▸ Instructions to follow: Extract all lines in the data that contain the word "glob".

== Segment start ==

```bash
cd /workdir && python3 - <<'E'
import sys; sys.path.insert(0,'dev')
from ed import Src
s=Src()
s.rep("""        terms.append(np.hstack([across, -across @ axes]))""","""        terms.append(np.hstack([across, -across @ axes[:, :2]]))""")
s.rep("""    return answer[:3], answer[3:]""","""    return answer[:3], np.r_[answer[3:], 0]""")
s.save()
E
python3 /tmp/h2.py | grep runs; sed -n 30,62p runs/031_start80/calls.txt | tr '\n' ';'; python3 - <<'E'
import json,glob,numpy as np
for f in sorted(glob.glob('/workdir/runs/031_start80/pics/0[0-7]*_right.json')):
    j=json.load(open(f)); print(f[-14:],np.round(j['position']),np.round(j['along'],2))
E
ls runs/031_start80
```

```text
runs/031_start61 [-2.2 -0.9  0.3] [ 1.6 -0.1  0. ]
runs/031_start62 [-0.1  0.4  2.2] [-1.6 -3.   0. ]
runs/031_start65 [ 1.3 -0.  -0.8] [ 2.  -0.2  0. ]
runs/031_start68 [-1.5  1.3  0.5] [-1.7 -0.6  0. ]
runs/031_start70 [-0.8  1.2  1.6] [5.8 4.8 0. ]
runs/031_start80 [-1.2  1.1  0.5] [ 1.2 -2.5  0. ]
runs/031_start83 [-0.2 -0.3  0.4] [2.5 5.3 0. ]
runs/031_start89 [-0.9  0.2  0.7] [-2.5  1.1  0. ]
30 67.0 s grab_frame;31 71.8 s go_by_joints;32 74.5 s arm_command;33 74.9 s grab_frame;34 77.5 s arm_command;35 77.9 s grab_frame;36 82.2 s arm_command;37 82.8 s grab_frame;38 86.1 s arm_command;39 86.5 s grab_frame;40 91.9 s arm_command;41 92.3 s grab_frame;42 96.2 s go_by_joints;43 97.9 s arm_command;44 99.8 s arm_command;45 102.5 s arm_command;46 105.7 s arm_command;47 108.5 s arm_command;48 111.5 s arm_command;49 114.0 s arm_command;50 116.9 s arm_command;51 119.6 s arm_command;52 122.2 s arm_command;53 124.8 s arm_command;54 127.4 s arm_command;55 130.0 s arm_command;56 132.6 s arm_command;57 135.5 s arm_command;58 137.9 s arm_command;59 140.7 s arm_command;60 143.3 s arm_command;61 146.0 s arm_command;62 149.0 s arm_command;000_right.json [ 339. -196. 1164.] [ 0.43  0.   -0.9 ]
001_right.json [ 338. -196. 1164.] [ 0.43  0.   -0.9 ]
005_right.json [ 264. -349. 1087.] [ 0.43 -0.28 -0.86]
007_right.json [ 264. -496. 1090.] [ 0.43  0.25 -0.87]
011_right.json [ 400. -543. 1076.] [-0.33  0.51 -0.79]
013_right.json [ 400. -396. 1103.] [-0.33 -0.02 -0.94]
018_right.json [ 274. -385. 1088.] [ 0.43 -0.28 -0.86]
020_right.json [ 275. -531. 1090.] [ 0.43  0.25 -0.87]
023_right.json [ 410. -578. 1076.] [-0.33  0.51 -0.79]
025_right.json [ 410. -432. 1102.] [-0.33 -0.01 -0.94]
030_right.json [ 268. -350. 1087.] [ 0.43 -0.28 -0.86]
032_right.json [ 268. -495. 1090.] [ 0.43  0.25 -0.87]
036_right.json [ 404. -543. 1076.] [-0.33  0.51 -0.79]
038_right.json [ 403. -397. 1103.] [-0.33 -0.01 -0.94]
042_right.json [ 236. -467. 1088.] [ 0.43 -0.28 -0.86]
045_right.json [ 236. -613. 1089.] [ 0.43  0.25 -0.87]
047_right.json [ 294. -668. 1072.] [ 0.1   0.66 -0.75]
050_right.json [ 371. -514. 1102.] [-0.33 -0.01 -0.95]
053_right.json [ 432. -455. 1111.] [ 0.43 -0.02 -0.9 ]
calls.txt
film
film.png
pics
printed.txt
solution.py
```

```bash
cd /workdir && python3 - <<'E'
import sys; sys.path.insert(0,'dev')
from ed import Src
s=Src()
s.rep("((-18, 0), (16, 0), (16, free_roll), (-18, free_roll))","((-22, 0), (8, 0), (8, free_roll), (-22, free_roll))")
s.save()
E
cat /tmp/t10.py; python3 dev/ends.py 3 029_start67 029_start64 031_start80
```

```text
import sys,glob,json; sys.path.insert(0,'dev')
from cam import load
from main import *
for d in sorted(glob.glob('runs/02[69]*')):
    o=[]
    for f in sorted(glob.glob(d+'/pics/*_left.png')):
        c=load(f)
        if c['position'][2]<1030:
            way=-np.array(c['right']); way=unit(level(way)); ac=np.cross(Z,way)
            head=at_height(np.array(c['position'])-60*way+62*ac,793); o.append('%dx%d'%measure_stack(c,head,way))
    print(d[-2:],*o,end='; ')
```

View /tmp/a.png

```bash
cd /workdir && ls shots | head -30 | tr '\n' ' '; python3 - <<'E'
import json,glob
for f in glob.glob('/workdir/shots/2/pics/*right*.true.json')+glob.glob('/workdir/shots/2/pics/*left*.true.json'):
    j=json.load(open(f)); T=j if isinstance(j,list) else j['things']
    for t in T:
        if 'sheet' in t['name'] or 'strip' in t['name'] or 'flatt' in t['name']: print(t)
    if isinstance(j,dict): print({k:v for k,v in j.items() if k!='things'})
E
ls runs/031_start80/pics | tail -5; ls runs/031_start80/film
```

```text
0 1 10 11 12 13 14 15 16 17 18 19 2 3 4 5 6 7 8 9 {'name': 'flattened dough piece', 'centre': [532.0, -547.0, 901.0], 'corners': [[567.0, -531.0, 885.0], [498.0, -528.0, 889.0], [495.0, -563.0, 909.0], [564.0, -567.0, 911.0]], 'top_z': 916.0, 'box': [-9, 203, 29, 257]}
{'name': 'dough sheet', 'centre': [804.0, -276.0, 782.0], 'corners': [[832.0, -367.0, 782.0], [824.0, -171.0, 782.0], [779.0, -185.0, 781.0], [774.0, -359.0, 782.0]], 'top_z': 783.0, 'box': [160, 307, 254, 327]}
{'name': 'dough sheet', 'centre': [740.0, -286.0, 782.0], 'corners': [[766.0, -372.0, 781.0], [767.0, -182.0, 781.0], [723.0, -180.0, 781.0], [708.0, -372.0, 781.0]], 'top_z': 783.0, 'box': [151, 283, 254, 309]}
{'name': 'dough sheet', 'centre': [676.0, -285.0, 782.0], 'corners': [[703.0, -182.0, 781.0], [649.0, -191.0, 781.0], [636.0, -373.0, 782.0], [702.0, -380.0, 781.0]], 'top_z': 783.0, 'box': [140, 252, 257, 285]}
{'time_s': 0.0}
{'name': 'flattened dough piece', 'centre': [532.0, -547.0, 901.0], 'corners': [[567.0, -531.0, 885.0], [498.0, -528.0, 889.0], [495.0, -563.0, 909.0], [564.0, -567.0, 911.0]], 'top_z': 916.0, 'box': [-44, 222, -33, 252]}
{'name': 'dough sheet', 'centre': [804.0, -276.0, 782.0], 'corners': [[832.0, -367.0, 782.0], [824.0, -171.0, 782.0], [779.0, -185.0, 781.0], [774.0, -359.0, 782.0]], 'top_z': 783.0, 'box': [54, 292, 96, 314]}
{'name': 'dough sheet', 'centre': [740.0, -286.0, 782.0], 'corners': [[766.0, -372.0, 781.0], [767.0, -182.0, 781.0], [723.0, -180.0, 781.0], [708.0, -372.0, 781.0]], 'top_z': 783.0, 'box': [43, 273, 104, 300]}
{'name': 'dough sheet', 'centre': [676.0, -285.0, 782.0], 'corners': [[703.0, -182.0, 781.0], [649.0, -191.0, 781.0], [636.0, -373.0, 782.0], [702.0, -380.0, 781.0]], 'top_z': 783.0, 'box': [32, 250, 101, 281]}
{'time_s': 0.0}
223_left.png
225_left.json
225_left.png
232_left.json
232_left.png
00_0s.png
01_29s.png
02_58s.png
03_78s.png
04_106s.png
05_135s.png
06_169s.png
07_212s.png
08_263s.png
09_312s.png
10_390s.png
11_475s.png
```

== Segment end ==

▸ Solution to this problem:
import json,glob,numpy as np
for f in sorted(glob.glob('/workdir/runs/031_start80/pics/0[0-7]*_right.json')):
import sys,glob,json; sys.path.insert(0,'dev')
for d in sorted(glob.glob('runs/02[69]*')):
    for f in sorted(glob.glob(d+'/pics/*_left.png')):
import json,glob
for f in glob.glob('/workdir/shots/2/pics/*right*.true.json')+glob.glob('/workdir/shots/2/pics/*left*.true.json'):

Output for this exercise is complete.